しかし、注目すべきは「政策」ではなく職場の団結だ。労働者階級の自覚的決起と団結がない限り、いかなる「政策」も意味をなさない。事実、多くの医療福祉現場が極限的な人員不足に直面する中で「検査をして自宅待機になったら困る」と、現場労働者の側から定期検査を拒否するということが起きているのだ。
感染拡大中の医療福祉現場は壮絶だ。団結を奪ってきた新自由主義政策に対して、執行部が烈火のように怒り、現場で抑えつけられている怒りを解放しない限り、「認知症患者の拘束」「ワクチンの強制接種」「トリアージ」といった戦争政治にすらすがりたくなる現実が繰り返される。労働組合が真正面から帝国主義との対決を見据えない限り、即座に「社会防衛論」に転落してしまいかねないのだ。
地区党と産別委員会で目的意識的な議論
だからこそ、全ては党の団結にかかっている。
医療福祉産別ではコロナ危機の中で、地区党で総力を挙げて時代認識を軸とした路線議論をするように転換してきた。あえて言えば、没階級的な「コロナ禍の中で患者をどう守るか」という戦術的思考を捨て、もう一度、職場に階級的団結をつくり出し、全ての悔しさを帝国主義打倒に向かって組織しようということだ。
何よりも重要なのが時代認識だ。新自由主義とは団結破壊攻撃であり、労働組合の団結が一切の焦点であって、労働組合の団結があれば地域医療をよみがえらせコロナ危機に立ち向かうことが可能だとつかんでいった。
中でも、八尾北医療センターの民営化を阻止し、労働組合の自主管理によっていち早く地域でコロナ検査を行い、早期発見・早期治療を始めた実践は決定的に重要だった。関西では、八尾市によるプレハブ建設不許可との攻防を地方委員会の総力を挙げて闘いぬくことで、コロナ危機の本質をつかんでいった。
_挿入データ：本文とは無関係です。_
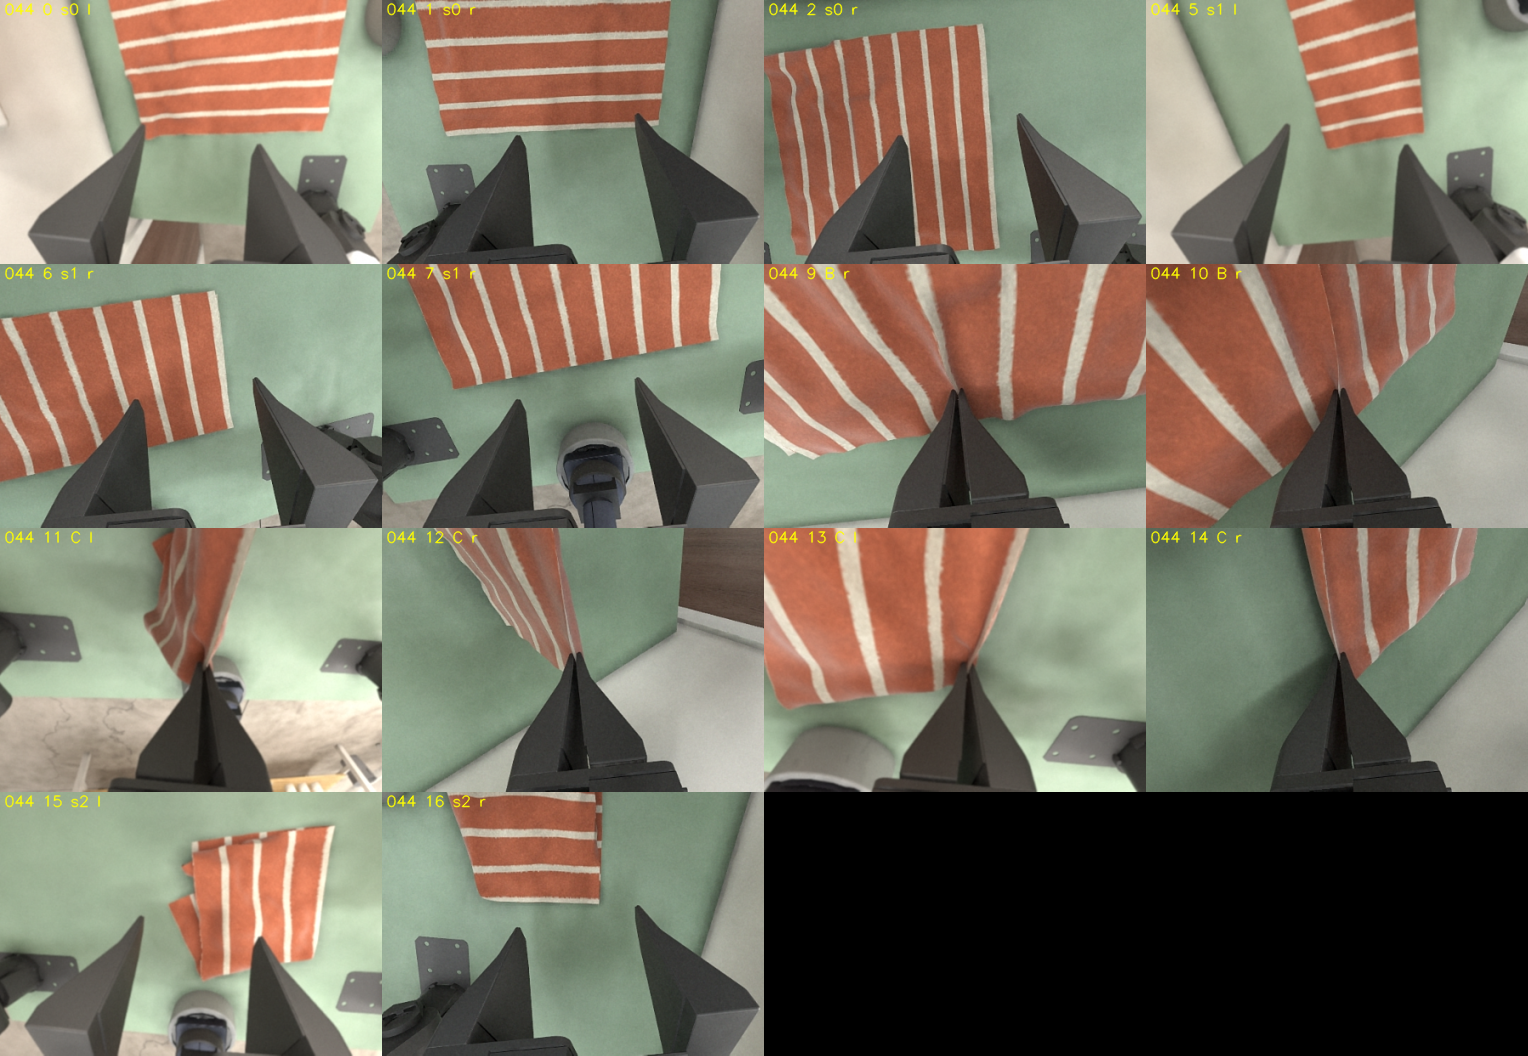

コロナ禍の中での攻撃を「無能な政治家のおかしな政策」とみるのか、「帝国主義の崩壊局面としての改憲・戦争情勢」とみるのかで方針は全く変わる。感染爆発の中で極限的な現場では、こうしたとらえ方一つが「戦争か革命か」の分岐点とすらなる。そのシビアさを党が自覚し、反撃することが一切の出発点だ。
医療福祉の産別から労働者の総決起を!
コロナ禍の中で、我慢に我慢を重ねてきた医療・福祉労働者が決起を開始している。現在の新自由主義医療に対する根底的な決起である。11・7労働者集会に向けて医療・福祉労働者の総決起をつくりだそう。この秋の「戦争か革命か」をかけた歴史的決戦に攻め上ろう!